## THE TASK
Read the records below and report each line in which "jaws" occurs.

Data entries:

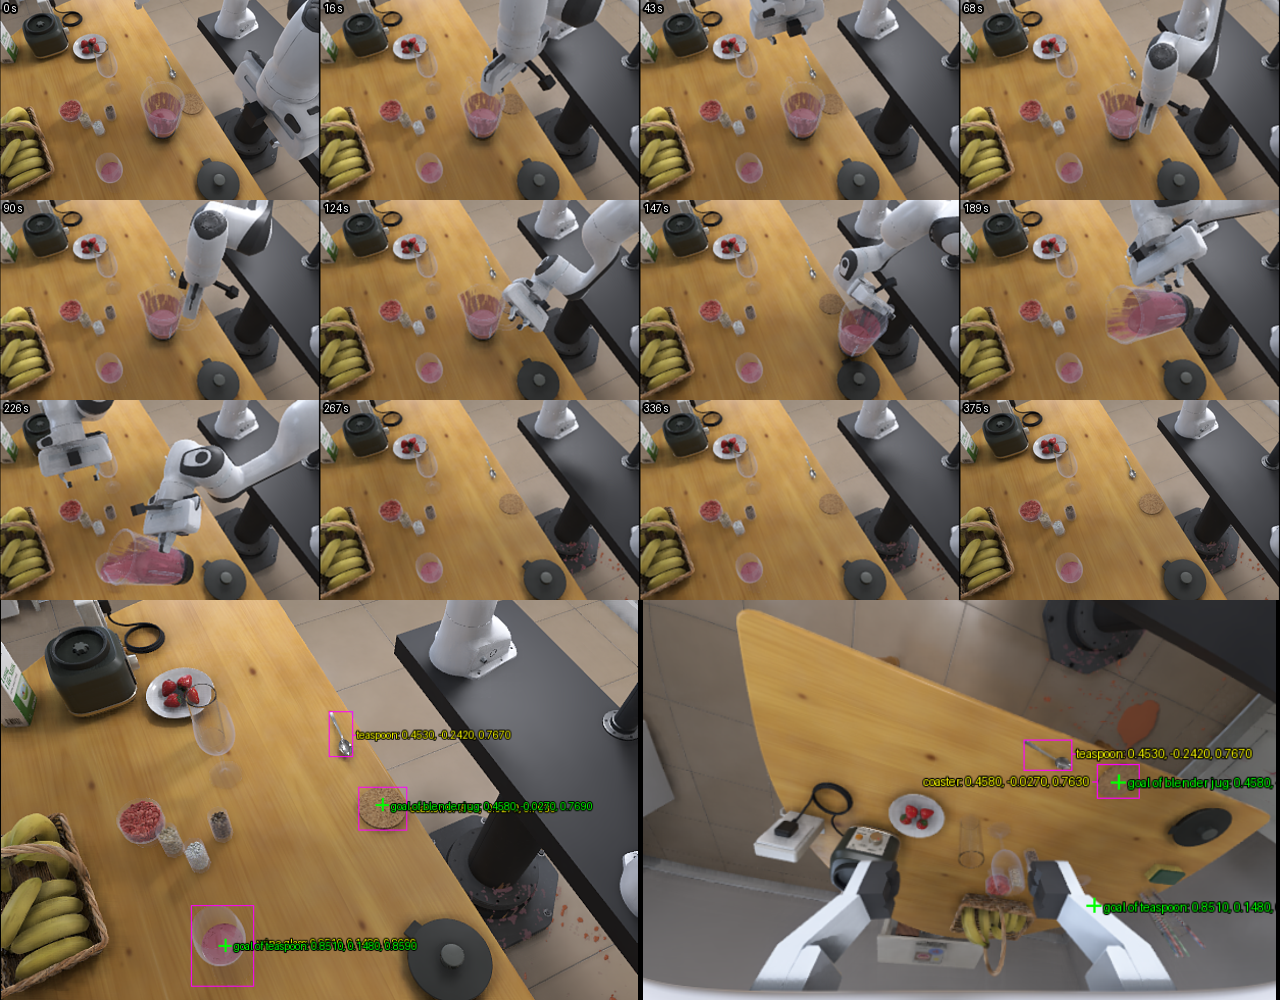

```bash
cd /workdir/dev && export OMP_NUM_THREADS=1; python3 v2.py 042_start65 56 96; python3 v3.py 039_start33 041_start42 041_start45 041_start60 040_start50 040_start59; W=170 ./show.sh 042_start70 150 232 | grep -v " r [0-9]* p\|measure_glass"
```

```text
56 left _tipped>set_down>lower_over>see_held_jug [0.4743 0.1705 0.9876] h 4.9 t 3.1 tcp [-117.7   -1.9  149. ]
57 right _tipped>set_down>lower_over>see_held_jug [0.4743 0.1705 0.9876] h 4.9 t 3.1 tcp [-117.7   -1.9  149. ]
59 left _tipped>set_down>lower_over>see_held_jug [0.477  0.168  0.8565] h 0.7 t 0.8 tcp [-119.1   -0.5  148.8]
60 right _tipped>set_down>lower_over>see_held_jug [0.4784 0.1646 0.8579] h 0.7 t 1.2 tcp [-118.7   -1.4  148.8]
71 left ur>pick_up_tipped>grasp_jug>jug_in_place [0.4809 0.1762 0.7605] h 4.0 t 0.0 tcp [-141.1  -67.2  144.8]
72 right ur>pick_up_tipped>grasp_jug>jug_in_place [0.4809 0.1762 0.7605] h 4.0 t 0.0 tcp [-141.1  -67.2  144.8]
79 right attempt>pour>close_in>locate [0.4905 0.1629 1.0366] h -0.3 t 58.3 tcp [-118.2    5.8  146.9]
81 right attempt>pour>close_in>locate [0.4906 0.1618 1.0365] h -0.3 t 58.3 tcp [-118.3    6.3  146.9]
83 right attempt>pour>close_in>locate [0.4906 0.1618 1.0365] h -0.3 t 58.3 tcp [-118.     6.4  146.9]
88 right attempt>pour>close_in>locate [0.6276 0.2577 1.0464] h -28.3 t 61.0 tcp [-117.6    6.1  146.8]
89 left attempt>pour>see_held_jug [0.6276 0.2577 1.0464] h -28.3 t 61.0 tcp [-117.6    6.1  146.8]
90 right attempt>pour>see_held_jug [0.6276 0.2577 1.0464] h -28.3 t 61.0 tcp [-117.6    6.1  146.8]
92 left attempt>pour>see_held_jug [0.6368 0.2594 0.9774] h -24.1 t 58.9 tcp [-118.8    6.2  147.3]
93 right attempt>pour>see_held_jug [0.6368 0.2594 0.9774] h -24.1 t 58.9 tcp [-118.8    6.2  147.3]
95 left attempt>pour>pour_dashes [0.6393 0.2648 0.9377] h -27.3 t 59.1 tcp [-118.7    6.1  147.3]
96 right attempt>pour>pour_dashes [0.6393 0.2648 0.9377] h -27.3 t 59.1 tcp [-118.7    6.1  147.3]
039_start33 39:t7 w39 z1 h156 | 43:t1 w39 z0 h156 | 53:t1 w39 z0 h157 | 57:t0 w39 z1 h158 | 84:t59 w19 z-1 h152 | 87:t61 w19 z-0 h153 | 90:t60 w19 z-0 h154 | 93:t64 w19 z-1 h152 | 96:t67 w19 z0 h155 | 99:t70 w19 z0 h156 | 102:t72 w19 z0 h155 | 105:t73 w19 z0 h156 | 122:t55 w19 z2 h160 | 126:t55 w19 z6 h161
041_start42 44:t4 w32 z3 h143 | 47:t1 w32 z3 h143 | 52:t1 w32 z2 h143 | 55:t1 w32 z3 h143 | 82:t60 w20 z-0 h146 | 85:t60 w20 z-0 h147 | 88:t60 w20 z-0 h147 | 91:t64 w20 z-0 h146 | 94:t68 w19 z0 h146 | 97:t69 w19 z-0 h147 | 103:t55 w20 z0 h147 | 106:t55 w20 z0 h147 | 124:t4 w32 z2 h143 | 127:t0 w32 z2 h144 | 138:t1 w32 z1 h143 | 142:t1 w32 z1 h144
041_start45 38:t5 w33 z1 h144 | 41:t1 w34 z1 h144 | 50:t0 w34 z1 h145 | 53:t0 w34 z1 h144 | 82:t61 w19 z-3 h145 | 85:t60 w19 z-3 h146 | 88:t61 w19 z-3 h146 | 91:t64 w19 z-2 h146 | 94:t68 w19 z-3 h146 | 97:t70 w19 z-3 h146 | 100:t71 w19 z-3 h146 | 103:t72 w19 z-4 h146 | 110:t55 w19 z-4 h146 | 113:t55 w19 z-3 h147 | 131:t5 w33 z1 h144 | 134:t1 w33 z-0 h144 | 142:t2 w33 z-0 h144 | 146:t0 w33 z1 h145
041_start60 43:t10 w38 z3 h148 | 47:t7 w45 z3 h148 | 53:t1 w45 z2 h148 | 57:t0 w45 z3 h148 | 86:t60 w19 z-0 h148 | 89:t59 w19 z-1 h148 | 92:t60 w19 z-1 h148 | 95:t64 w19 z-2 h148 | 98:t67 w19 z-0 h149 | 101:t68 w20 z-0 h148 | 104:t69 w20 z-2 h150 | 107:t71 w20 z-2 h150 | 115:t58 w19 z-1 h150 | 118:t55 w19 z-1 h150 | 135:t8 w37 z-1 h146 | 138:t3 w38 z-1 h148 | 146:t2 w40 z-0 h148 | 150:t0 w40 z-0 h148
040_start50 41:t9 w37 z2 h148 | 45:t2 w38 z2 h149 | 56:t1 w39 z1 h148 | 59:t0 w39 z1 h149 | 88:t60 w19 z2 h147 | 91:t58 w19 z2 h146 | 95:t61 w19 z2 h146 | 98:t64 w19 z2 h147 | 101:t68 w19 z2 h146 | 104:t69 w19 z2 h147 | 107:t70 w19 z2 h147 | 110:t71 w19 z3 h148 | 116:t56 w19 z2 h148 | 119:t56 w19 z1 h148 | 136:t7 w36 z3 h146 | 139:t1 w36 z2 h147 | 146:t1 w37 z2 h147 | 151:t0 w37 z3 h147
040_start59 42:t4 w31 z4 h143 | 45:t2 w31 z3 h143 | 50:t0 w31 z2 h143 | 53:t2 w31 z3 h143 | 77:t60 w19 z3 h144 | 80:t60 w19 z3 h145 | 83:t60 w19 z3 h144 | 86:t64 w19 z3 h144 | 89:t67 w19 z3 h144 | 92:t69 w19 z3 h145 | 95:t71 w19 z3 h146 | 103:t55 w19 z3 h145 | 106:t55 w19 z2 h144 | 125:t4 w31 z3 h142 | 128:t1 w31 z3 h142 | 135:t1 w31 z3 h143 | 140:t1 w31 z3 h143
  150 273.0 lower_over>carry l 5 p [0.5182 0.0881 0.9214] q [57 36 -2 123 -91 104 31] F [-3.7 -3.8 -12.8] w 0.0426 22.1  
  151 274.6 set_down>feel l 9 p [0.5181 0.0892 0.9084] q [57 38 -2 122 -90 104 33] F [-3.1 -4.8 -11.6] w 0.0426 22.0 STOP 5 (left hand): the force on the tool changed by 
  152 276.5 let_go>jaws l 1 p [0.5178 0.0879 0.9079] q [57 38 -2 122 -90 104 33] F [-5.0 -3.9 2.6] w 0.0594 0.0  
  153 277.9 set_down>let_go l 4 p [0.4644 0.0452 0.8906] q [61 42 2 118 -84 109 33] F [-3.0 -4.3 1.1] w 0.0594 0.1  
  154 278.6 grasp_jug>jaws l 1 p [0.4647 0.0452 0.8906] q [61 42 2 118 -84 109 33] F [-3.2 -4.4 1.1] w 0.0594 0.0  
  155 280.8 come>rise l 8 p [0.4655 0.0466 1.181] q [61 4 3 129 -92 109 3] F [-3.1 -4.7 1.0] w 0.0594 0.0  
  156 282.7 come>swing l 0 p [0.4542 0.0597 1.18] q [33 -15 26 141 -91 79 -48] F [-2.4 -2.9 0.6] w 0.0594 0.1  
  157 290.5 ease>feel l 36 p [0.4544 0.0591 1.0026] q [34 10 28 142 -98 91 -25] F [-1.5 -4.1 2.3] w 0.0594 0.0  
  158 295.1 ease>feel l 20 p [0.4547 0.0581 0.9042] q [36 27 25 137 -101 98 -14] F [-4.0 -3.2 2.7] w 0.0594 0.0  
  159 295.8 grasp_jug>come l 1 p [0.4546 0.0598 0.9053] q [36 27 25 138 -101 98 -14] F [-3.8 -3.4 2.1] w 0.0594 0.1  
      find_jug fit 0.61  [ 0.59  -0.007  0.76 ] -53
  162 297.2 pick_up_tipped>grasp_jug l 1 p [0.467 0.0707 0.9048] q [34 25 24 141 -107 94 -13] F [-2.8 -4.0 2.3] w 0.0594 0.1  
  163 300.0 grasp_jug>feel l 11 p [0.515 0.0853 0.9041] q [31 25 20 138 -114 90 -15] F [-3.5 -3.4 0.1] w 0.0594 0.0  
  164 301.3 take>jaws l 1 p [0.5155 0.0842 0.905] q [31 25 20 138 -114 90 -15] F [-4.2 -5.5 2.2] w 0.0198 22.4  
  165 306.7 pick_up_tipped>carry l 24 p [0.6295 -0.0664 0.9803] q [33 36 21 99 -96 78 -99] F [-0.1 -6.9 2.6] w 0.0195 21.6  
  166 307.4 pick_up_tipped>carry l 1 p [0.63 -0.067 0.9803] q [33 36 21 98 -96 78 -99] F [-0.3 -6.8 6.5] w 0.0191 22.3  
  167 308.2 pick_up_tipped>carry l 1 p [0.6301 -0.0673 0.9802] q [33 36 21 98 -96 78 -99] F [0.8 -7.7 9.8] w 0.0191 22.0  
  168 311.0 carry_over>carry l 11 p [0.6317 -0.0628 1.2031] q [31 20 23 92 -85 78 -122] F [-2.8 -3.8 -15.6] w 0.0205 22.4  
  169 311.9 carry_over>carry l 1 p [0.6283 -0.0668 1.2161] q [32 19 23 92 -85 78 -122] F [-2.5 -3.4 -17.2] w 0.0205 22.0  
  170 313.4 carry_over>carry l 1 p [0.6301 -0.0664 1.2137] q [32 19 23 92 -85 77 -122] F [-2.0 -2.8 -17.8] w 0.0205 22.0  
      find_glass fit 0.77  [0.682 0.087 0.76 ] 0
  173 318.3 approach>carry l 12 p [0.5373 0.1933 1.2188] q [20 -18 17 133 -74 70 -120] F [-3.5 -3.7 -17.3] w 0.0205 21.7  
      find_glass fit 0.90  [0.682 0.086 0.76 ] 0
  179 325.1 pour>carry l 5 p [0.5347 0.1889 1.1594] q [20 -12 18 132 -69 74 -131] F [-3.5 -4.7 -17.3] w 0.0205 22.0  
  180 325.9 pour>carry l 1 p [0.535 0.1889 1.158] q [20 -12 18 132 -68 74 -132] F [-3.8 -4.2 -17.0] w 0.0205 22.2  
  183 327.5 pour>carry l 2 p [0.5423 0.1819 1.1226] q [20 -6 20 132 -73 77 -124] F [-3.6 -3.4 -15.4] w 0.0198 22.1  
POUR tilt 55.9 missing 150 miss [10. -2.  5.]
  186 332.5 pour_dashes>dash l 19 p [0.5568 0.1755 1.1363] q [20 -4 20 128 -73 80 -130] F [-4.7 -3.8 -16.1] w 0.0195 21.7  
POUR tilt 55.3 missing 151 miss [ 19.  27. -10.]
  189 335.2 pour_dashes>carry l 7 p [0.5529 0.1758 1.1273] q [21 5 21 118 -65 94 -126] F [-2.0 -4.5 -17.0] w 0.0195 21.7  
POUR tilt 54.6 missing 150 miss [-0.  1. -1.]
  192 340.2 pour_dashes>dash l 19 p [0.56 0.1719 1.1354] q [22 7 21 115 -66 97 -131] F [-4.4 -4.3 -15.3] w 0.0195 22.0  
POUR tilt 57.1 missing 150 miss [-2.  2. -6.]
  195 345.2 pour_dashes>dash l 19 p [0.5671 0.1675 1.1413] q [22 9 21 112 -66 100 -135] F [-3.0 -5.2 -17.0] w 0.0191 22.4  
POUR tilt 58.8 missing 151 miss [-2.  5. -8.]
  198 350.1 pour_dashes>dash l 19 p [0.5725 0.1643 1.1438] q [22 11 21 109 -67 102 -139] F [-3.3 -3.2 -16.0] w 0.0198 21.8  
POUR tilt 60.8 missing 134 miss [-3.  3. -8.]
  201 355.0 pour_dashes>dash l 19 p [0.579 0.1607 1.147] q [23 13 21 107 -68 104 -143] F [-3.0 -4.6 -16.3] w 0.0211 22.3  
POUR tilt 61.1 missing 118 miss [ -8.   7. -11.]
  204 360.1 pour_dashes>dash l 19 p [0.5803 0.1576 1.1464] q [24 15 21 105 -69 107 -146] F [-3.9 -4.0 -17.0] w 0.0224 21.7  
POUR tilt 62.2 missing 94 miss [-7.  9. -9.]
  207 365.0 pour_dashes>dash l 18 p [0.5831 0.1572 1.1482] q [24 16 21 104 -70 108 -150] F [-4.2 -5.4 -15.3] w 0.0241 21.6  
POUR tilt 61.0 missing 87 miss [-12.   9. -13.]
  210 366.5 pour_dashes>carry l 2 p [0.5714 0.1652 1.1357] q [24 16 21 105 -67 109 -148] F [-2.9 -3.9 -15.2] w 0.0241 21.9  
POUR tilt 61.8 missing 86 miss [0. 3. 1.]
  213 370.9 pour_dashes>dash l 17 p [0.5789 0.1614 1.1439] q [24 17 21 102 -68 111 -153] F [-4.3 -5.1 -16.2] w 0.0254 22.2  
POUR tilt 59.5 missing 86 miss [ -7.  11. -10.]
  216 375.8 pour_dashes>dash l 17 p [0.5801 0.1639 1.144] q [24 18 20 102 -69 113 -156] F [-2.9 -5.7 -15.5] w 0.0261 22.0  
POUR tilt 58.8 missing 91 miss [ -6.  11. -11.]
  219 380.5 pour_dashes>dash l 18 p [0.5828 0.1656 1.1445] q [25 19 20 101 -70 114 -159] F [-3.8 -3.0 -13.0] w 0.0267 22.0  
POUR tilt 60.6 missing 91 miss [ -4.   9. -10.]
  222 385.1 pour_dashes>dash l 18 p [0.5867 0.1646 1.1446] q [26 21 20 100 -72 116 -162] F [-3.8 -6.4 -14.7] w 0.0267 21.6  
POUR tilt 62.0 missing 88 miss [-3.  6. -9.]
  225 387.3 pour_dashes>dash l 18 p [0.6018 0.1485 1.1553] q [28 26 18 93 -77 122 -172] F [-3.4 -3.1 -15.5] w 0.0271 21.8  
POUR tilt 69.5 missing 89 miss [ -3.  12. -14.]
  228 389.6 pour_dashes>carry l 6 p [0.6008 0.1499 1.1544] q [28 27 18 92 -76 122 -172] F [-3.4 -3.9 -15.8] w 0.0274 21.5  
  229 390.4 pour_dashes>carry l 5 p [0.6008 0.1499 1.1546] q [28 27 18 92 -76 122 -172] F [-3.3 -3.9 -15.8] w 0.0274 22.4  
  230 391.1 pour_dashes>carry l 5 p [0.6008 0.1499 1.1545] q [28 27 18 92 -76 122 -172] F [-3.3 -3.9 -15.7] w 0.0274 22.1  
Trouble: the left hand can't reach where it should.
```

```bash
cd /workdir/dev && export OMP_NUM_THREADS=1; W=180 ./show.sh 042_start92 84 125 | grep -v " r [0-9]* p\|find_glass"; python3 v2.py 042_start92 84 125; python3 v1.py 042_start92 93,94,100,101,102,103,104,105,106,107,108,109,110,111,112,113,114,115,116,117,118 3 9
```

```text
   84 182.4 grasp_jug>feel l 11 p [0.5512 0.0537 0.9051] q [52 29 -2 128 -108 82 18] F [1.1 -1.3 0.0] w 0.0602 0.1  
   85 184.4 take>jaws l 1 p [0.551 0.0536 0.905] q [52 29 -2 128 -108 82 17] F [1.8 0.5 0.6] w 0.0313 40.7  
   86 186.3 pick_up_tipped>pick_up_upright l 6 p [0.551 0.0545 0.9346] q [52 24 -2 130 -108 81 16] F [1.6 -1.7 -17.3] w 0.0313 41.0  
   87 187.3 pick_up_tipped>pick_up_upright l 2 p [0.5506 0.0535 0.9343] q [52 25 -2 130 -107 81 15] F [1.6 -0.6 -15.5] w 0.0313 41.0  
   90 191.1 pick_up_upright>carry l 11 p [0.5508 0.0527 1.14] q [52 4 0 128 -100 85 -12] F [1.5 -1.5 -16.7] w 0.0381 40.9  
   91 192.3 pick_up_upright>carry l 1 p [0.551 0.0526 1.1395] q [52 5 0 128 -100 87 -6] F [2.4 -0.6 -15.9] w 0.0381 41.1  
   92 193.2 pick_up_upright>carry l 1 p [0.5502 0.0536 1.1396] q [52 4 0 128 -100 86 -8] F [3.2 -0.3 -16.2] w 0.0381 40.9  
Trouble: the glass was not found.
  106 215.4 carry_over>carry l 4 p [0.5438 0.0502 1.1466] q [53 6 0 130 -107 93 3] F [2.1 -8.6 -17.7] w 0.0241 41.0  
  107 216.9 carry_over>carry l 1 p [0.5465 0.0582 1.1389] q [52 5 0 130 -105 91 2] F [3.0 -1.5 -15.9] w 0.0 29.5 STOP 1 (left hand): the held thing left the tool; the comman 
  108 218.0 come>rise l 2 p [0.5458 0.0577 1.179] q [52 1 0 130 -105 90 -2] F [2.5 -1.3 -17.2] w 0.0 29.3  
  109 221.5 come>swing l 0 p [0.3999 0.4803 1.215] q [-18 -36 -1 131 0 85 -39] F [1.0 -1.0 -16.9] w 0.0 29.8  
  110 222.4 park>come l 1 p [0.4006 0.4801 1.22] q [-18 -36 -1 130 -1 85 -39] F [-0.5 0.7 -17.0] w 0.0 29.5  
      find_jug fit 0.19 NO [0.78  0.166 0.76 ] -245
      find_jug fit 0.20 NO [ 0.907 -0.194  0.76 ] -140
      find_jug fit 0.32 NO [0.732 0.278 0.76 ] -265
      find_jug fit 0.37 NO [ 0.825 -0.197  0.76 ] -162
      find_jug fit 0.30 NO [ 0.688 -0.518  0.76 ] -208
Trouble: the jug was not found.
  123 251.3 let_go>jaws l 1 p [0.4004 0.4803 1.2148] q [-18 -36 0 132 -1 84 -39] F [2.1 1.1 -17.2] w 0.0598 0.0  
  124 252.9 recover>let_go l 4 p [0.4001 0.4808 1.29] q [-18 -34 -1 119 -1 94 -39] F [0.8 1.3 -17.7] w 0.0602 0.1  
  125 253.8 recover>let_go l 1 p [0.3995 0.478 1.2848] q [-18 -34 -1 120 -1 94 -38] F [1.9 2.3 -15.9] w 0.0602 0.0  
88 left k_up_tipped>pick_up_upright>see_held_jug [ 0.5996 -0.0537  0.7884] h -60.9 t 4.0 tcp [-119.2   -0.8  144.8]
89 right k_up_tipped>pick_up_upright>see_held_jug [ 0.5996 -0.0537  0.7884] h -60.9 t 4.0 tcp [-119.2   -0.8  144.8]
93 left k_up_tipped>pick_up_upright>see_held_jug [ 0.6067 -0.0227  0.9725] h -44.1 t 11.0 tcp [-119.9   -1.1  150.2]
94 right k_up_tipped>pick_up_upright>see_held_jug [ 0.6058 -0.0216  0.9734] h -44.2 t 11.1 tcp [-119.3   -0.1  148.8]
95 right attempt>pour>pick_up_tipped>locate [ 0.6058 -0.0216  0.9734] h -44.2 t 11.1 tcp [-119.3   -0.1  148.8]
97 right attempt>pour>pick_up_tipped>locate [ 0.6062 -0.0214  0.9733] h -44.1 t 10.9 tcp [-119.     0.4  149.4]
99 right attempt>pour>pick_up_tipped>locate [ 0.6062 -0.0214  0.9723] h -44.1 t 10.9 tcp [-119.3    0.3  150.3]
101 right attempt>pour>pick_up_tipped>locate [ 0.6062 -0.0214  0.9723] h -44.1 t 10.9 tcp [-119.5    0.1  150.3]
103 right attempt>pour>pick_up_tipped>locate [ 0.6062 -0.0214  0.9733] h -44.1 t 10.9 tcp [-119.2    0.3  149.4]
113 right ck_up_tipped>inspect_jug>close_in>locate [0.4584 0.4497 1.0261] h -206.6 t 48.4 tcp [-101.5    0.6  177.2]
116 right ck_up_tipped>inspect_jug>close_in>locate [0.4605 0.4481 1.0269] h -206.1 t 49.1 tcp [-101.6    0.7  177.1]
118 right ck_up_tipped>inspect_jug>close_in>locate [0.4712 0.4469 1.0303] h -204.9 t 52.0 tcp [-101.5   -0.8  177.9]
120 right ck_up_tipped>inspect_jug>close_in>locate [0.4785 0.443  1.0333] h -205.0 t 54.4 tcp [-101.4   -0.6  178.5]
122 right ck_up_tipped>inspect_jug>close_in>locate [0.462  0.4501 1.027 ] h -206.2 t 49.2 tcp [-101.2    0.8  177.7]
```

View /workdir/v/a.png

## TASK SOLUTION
  152 276.5 let_go>jaws l 1 p [0.5178 0.0879 0.9079] q [57 38 -2 122 -90 104 33] F [-5.0 -3.9 2.6] w 0.0594 0.0  
  154 278.6 grasp_jug>jaws l 1 p [0.4647 0.0452 0.8906] q [61 42 2 118 -84 109 33] F [-3.2 -4.4 1.1] w 0.0594 0.0  
  164 301.3 take>jaws l 1 p [0.5155 0.0842 0.905] q [31 25 20 138 -114 90 -15] F [-4.2 -5.5 2.2] w 0.0198 22.4  
   85 184.4 take>jaws l 1 p [0.551 0.0536 0.905] q [52 29 -2 128 -108 82 17] F [1.8 0.5 0.6] w 0.0313 40.7  
  123 251.3 let_go>jaws l 1 p [0.4004 0.4803 1.2148] q [-18 -36 0 132 -1 84 -39] F [2.1 1.1 -17.2] w 0.0598 0.0  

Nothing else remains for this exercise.